We do not include the universe of companies or financial offers that may be available to you. Basis Points (bps) represent a unit of measurement for interest rates in finance and are equal to 1/100th of 1.0%. The term “basis points” is most often used when discussing the interest rate environment such as the Fed or in reference to bonds and fixed-income securities. Basis points help investors understand how small changes in interest rates or investment returns can impact them.
The precision of basis points allows for clear communication of even small changes in credit spreads, which is crucial for accurate market assessments. In the bond market, basis points are used when referring to the yields that fixed-income instruments pay investors. For example, if a bond yield spikes from 7.45% to 7.65%, it is said to have risen 20 basis points. Describing interest rates, spreads, and yields in terms of basis points tends to be more precise, as the implications of such minor changes can often be significant on the economy or instrument in question. Like percentage points, basis points avoid the ambiguity between relative and absolute discussions about interest rates by dealing only with the absolute change in numeric value of a rate.
For example, if a report says there has been a “1% increase” from a 10% interest rate, this could refer to an increase either from 10% to 10.1% (relative, 1% of 10%), or from 10% to 11% (absolute, 1% plus 10%). However, if the report says there has been a “100 basis point increase” from a 10% interest rate, then the interest rate of 10% has increased by 1.00% (the absolute change) to an 11% rate. Impact on your credit may vary, as credit scores are independently determined by credit bureaus based on a number of factors including the financial decisions you make with other financial services organizations.
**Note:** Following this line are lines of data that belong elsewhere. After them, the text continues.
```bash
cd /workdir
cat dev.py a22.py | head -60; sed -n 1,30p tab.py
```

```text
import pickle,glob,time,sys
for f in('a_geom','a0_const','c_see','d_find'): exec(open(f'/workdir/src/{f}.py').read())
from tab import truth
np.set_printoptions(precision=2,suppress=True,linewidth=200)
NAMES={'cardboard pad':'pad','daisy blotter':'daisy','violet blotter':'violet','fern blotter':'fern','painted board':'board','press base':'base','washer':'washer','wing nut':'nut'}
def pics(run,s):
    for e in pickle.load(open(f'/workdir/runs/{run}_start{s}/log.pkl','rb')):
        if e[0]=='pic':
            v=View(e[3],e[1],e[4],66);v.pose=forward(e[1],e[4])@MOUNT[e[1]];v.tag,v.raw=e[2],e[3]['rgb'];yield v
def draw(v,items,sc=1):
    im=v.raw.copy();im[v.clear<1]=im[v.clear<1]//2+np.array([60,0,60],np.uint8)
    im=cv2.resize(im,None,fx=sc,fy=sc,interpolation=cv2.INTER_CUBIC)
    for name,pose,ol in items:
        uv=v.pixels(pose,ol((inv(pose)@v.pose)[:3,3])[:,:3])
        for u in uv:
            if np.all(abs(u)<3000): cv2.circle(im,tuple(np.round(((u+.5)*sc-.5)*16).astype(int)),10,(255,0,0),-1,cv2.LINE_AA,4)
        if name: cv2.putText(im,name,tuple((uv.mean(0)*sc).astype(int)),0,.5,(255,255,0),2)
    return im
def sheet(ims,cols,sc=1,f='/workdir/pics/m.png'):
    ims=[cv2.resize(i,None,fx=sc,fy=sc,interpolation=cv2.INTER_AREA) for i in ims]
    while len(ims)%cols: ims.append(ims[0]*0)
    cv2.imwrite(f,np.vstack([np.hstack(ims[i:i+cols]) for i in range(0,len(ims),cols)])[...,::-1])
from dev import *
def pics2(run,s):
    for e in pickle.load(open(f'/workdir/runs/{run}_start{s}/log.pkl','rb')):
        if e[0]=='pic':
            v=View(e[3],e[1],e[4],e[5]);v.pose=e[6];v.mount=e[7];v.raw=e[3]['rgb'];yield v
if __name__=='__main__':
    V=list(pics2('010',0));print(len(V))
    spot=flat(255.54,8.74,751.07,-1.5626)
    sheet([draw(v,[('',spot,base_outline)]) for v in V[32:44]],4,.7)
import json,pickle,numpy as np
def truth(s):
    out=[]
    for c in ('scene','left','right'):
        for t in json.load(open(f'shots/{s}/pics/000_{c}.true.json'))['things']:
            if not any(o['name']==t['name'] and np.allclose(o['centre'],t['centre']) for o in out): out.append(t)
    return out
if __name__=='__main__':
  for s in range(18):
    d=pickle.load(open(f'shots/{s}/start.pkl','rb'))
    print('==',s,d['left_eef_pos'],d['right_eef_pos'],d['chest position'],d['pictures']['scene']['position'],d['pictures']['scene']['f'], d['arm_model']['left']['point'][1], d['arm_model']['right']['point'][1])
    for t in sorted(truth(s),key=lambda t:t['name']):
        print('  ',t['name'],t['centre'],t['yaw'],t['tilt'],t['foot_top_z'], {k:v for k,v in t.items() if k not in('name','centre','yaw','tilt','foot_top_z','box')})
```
This may also be referred to as DV01, or the dollar value change for a one bp move. It is another way to measure interest rate risk and is similar to duration, which measures the percent change in a bond price given a 1% change in rates. Basis points are a unit of measure used in finance to express percentage change. If, for example, the Fed hiked interest rates from 4% to 4.5%, you could say borrowing rates rose 0.5 percentage points or 50 basis points. They also are frequently used in the context of credit card rates, Treasury bonds and many other corners of the world of finance.
As with the prime rate, SOFR can make a difference in how much you pay in interest for certain lending products. It can also tell you the change in your annual percentage rate (APR), which is used to denote the yearly rate on loan products such as credit cards or mortgages. The offers that appear on this site are from companies that compensate us. But this compensation does not influence the information we publish, or the reviews that you see on this site.